The Aztecs did not believe that tetol had any divine relation or was created by a god. They understood teotl as reality itself, and everything, even gods, were mere expressions of it. Teotl manifests as the oscillation between complementary forces, for example, light and dark, life and death, chaos and order, each of which depends on the other to sustain the balance of the cosmos. They did not think of these “forces” as opposing, in fact, they are continuous. This conception is in contrast with the Western idea of being as fixed essence with a metaphysics of becoming. What something is, is inseparable from what it does and how it participates in the motion of the cosmos. The world is made up of events that are temporary expressions of teotl’s ever changing identity.
Thus, Aztec metaphysics rejects both dualism and substance ontology. There is no set of static substances with fixed essences. Instead, the world is nondual and dynamic: all differences are real but relational, not absolute. This can be seen in contrast with many metaphysical views that are more modern, such as the theory of relativity or any argument for absolute space. Maffie describes the Aztec world picture as “neither theocentric nor anthropocentric, but cosmocentric” (Maffie 2015), meaning everything that exists is part of the living cosmos’s act of of self-creation.

The Argument for Teotl
The Aztec argument for this metaphysiccal view arises from empirical observation and cultural beleifs. Unlike Western metaphysics, which often proceeds from abstract deduction, Aztec metaphysics was rooted in lived experience of the natural and social worlds. The Nahuas, which included all the people in Central Mexico at that time, saw in the cycles of nature—day and night, seasons, birth and death—the signature of teotl’s rhythm. From these observations, they inferred a principle of metaphysical continuity and balance governing all phenomena.
The Nahuas observed that all things are subject to transformation. Mountains erode, bodies decay, stars move, and even gods die and are reborn. The cosmos itself, in Aztec cosmology, undergoes successive destructions and renewals, the most recent being the Fifth Sun, derived from their Myth of the Five Suns. From this, the Aztecs inferred that change is not accidental but essential to reality. As Maffie explains, “the Nahuas regarded motion, change, and transformation as the most fundamental features of reality” (Maffie, 2015). Since change is universal and inevitable, it must arise from the very nature of what is real. Thus, they concluded that what exists is not a stable being but dynamic.
Where ancient philosophers often interpreted change as a defect in the visible world and sought a reality made of unchanging being, the Nahuas embraced change as sacred. The constantly changing world is not a sign of imperfection but something of necessity. In other words, what Western metaphysics treated as an ontological problem (the tension between permanence and change), Aztec metaphysics treated as the very essence of reality.
The Florentine Codex outlines how the Aztecs thought about the idea of complementary opposition.
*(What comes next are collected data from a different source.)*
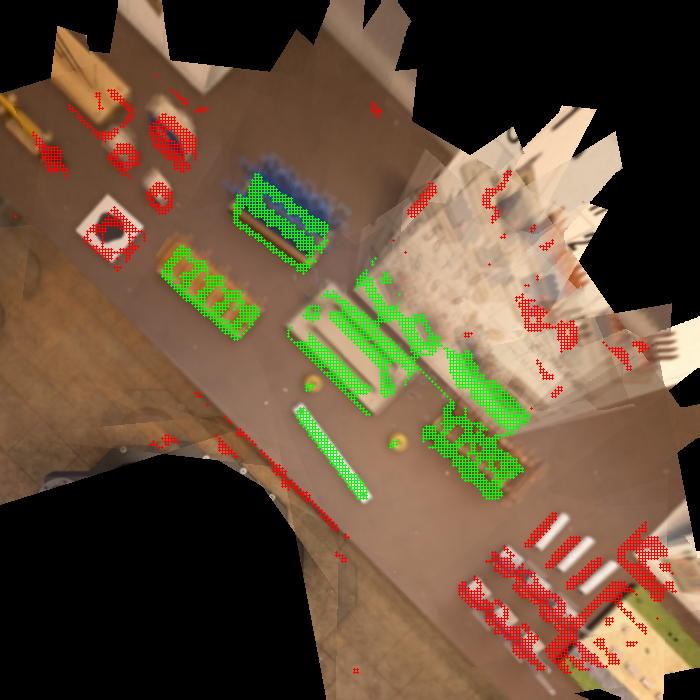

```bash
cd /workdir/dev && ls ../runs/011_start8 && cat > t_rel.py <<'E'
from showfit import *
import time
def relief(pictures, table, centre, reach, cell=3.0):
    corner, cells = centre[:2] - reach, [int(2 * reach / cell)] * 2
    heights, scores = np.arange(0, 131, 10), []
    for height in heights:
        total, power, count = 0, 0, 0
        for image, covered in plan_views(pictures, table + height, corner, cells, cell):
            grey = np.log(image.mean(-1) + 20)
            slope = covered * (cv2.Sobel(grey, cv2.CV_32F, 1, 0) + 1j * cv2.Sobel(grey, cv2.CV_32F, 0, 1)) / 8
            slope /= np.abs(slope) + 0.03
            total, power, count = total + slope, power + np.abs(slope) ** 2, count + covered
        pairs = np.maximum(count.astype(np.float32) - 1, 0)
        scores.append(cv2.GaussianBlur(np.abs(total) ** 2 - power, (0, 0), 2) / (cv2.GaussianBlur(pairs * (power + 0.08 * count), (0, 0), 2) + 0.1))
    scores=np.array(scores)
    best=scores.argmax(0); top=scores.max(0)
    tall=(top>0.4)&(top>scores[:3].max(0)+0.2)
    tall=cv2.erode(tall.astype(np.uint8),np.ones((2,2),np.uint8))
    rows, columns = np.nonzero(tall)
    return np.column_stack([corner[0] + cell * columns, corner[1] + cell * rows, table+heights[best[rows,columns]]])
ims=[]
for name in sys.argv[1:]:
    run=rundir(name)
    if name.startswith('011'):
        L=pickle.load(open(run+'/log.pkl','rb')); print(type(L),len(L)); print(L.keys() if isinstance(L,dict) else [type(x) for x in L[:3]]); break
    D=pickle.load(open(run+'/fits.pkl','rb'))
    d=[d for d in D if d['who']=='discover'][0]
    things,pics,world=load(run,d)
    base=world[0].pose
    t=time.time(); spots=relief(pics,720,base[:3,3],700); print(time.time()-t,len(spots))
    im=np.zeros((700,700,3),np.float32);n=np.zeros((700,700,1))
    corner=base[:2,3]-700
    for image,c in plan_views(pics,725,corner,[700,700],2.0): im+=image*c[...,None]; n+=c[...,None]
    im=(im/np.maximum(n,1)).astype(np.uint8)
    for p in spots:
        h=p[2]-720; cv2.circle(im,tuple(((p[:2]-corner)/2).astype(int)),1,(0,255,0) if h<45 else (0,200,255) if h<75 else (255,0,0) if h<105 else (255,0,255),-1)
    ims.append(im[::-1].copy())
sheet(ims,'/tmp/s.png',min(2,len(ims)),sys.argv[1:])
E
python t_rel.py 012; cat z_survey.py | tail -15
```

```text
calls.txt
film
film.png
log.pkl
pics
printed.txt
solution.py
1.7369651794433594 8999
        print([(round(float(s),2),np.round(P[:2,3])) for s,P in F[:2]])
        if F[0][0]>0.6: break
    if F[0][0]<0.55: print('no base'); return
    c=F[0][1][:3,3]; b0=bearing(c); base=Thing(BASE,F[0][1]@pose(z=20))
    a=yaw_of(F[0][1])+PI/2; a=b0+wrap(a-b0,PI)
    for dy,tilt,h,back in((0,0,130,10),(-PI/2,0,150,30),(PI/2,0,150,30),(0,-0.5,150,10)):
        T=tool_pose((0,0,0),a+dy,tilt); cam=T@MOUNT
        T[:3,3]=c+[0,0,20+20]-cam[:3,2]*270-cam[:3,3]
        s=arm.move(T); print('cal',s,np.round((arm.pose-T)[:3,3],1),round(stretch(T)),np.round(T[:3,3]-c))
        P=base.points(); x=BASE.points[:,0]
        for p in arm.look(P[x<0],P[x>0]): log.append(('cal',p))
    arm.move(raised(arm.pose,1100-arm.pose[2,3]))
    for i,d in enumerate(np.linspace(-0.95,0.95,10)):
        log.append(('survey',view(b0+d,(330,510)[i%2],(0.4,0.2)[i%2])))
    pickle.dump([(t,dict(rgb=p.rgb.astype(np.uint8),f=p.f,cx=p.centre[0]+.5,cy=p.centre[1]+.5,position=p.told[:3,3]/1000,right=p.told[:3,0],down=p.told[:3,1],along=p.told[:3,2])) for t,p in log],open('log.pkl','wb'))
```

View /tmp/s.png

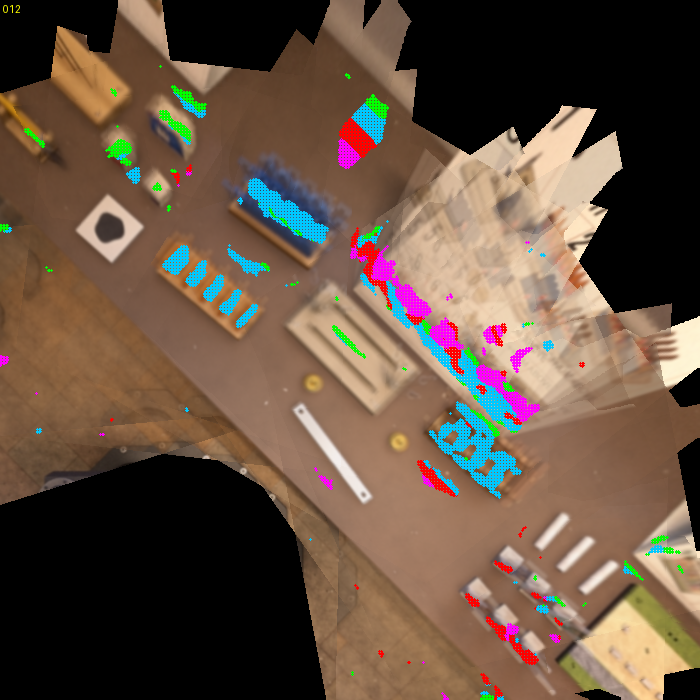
It describes creation as emerging through “the mingling and opposing of the dual gods, Ometecuhtli and Omecihuatl,” whose union births all other gods and beings (Book 6, Florentine Codex). From them, came all that exists, it would be considered an act of complementary opposites coming together to as aspects of one source. Maffie refers to this as dialectical polar monism, in which “teotl differentiates itself into mutually arising polarities, each defining and sustaining the other” (Maffie 2015). The apparent dualities of life express a deeper metaphysical view of reality: a single sacred “substance” (teotl) unfolding through tension and balance.
Self-Generation
The Nahuas also reasoned that if all things transform but nothing arises from absolute nothingness, then reality must be self-generating. The Codex Rios recounts how each cosmic age (also refered to as suns) is born from the death of its predecessor. This cyclical pattern shows that the cosmos recreates itself through its own makings. Nowhere in these accounts is there an external creator standing apart from creation; rather, the gods themselves die to bring forth the world anew.
This reasoning underlies the Aztec rejection of dualistic creationism. If all existence depends upon cyclical transformation, then the cosmos cannot have a first cause external to itself. Rather, it is autopoietic—self-caused, self-sustaining. The Nahuas expressed this idea through ritual as much as through myth. The New Fire Ceremony, performed every 52 years, symbolized the renewal of the sun and the reignition of the cosmos. The ceremony reaffirmed the Aztec belief that the universe continually regenerates through its own cycles of death and rebirth, without any external creator.

Implications
With this framework, the Aztecs concluded that the cosmos is sacred motion, and that human beings must live in accordance with its rhythm. In book 6 of the Florentine Codex, it states that “the earth is slippery, slick… if you walk carelessly, you will fall”. The metaphor of the “slippery earth” captures the Aztec’s metaphysical view: reality is unstable, perpetually in motion, and thus requires balance. In this sense, knowledge also reflects this metaphysical view. Maffie interprets this as a kind of participatory epistemology: “To know truly is to live well, to live rootedly in the flow of teotl” (Maffie 2015). Thus, Aztec metaphysics, ethics, and theology form a coherent system grounded in the same principle: the universe lives through reciprocal transformation. Although not written about a lot, the Aztecs believed this worldview extends to space and time. They regarded time not as linear progression but cyclical as well, each day, year, and age repeating teotl’s motion.
Maffie summarizes the overall argument quite well, he says that the Nahuas invite us to imagine a cosmos without external creator or inert matter, a sacred motion that eternally renews itself, where the divine and the natural, life and death, are but two faces of one teotl’s ceaseless dance (Maffie 2015).
Glossary
- Aztec Metaphysics: The cosmos is one living, dynamic, and ever-changing reality; not created by an external god but self-transforming.
- Codex Rios: Records the succession of cosmic suns, each reborn from the death of its predecessor.
- Complementary Forces: Opposites like life/death, light/dark, and order/chaos are interdependent and sustain cosmic balance.
- Cyclical: The Aztecs viewed time and existence as repeating patterns of creation and renewal; every era, season, and life echoes teotl’s continuous motion
- Dialectical Polar Monism: One reality expressing itself through interdependent opposites like life/death or light/dark.
- Florentine Codex: Primary source that describes creation through the dual gods Ometecuhtli and Omecihuatl, symbolizing unity through opposition.
- Myth of the Five Suns: Each cosmic age ends and regenerates from the last, showing reality’s essential self-renewal. Happens five times and we are living in the 5th.
- New Fire Ceremony: 52-year ritual renewing the cosmos and symbolizing teotl’s self-generation.
- Process Monism: The view that all reality is one ongoing sacred process, not static substance.
- Teotl: Sacred, self-generating energy that constitutes all reality; a living process, not technically a substance.